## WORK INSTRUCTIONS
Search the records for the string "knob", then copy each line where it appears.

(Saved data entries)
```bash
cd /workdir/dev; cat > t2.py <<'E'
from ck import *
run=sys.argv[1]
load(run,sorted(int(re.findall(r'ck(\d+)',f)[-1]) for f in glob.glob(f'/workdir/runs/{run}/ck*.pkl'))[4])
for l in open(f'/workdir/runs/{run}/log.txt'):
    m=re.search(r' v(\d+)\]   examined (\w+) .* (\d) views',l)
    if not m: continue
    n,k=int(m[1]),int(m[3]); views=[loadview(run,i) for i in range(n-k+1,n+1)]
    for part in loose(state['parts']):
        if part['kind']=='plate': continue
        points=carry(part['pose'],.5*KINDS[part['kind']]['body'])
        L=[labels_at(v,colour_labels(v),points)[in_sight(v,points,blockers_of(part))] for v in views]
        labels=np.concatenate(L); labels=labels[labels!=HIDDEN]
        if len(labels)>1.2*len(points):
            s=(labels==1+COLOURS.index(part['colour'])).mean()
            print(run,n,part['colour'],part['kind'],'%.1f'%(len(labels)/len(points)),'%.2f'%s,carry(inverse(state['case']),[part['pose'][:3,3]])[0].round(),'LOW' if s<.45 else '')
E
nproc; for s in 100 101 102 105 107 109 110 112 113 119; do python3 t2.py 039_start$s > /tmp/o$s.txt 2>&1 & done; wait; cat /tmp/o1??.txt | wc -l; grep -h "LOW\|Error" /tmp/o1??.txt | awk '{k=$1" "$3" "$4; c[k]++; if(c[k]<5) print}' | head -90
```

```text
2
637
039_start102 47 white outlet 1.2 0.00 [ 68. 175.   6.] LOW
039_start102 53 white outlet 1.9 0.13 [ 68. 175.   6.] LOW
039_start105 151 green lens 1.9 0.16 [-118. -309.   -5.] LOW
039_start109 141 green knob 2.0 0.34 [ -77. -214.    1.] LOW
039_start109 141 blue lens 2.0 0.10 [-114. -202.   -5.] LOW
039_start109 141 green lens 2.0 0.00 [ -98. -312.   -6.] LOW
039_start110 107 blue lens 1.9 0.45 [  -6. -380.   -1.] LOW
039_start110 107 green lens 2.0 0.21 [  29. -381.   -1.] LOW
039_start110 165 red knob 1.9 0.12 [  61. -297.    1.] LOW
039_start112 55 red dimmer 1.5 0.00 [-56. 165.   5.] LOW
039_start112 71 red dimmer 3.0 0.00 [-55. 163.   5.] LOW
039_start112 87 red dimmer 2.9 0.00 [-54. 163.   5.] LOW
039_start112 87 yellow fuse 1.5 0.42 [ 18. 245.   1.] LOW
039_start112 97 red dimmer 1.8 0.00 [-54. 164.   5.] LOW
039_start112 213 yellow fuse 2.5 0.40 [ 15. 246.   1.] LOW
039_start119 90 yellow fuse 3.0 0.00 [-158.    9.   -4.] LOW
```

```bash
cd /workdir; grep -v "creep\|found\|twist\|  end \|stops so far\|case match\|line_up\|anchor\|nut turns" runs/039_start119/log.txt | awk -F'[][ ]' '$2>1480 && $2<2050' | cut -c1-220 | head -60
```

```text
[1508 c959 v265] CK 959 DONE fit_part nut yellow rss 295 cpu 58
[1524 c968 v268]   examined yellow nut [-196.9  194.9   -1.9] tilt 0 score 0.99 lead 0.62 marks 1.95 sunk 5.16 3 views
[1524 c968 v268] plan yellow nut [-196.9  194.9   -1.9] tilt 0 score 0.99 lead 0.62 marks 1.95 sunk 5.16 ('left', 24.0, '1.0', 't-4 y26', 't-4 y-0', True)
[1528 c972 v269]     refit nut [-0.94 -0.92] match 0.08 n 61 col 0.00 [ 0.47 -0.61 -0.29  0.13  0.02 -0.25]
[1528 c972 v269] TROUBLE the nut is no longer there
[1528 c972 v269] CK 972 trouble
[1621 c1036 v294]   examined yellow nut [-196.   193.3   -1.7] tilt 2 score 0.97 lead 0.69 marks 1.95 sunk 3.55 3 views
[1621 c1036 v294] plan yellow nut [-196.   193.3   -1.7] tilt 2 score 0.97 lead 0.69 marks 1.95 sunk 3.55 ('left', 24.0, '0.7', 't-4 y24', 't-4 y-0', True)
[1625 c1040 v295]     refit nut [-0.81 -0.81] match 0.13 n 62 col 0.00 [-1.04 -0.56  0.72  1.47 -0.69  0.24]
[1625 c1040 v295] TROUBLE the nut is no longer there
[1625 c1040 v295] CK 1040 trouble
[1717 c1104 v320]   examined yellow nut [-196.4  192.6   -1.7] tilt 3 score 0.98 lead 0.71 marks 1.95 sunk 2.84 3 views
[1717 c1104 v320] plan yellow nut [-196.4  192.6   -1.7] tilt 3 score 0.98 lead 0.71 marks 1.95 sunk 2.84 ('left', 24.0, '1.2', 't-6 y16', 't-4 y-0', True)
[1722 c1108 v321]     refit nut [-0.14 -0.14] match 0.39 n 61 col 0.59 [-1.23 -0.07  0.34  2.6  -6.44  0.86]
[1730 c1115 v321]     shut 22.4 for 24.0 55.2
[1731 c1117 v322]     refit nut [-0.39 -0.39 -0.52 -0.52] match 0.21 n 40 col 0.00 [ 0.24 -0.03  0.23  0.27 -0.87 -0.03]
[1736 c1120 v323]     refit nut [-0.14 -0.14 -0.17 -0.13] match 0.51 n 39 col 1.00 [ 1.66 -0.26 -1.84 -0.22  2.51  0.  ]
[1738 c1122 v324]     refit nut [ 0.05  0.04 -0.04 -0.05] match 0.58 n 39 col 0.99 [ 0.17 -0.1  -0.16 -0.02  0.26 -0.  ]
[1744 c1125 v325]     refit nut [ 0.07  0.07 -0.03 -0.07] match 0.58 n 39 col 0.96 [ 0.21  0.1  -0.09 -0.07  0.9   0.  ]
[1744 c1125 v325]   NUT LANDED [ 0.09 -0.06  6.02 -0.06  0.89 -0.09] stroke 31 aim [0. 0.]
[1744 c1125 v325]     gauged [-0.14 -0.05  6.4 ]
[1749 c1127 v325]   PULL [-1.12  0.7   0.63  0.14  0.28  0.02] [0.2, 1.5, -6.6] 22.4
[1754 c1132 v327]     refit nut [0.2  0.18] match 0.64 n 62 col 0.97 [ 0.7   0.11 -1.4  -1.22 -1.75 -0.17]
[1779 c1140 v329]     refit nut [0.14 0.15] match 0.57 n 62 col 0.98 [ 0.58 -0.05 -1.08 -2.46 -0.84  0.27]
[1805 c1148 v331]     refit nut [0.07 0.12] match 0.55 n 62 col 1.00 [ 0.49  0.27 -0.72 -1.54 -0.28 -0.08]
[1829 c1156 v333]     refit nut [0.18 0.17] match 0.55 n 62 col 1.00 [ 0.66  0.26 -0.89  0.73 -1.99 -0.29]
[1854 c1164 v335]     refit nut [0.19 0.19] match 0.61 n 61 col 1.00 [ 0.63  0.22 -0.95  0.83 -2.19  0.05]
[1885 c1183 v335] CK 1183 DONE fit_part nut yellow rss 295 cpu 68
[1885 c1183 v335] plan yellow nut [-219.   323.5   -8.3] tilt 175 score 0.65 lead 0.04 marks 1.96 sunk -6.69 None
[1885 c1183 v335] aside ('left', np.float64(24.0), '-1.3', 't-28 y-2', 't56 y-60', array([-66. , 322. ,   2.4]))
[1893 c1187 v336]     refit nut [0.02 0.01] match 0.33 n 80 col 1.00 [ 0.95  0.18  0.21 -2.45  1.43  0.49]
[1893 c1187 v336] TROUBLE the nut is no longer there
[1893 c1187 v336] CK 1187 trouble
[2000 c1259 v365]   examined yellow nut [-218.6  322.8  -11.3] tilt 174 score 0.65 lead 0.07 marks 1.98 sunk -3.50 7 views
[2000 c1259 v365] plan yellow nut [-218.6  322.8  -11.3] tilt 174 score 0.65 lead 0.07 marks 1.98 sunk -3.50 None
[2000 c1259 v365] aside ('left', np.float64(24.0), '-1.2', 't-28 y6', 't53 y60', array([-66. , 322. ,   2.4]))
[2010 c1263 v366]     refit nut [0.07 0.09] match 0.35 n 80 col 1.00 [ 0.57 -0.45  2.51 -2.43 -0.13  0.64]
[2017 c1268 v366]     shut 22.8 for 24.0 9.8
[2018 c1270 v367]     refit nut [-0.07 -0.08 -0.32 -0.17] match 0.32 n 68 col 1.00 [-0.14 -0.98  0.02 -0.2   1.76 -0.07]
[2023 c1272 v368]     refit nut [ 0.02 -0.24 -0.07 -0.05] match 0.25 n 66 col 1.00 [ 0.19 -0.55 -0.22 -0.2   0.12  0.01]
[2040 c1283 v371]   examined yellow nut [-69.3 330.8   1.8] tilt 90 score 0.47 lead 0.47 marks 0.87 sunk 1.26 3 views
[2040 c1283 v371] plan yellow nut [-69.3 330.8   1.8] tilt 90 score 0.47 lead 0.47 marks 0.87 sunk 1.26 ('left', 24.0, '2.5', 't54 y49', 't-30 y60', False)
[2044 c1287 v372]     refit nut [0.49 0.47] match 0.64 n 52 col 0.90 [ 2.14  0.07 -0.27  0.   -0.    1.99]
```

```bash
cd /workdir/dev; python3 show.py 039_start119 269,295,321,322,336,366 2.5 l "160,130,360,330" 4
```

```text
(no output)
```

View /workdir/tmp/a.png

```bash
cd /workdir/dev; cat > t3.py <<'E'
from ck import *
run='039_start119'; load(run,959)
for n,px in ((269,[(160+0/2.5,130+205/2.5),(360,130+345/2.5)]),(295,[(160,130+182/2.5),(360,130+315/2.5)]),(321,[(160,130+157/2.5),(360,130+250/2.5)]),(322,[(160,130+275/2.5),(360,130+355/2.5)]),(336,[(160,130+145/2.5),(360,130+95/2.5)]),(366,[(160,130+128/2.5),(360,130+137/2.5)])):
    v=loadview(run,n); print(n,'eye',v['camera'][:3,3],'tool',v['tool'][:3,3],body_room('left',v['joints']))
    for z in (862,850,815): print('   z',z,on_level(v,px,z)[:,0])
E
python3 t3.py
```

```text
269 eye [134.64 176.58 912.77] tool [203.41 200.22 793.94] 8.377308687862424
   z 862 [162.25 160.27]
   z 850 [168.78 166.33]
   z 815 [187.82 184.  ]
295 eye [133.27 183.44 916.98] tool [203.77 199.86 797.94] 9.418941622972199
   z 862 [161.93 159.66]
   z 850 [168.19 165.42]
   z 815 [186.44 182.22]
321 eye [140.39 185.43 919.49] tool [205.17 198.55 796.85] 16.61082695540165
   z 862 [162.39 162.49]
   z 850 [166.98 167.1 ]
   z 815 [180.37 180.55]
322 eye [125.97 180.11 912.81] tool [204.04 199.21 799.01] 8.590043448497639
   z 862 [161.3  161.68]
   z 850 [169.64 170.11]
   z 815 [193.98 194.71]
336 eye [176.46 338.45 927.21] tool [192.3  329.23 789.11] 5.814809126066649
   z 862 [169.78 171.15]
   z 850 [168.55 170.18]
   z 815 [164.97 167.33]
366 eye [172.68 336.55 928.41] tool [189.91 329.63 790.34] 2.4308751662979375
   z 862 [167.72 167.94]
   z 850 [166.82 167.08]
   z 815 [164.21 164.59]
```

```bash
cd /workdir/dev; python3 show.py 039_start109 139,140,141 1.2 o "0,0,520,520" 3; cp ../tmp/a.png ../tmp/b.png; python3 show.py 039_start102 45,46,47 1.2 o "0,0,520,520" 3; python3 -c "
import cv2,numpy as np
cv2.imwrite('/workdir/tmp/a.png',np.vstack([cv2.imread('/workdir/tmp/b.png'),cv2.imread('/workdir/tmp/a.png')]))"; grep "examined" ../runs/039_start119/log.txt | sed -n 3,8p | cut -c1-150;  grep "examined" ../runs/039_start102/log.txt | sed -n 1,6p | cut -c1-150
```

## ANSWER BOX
039_start109 141 green knob 2.0 0.34 [ -77. -214.    1.] LOW
039_start110 165 red knob 1.9 0.12 [  61. -297.    1.] LOW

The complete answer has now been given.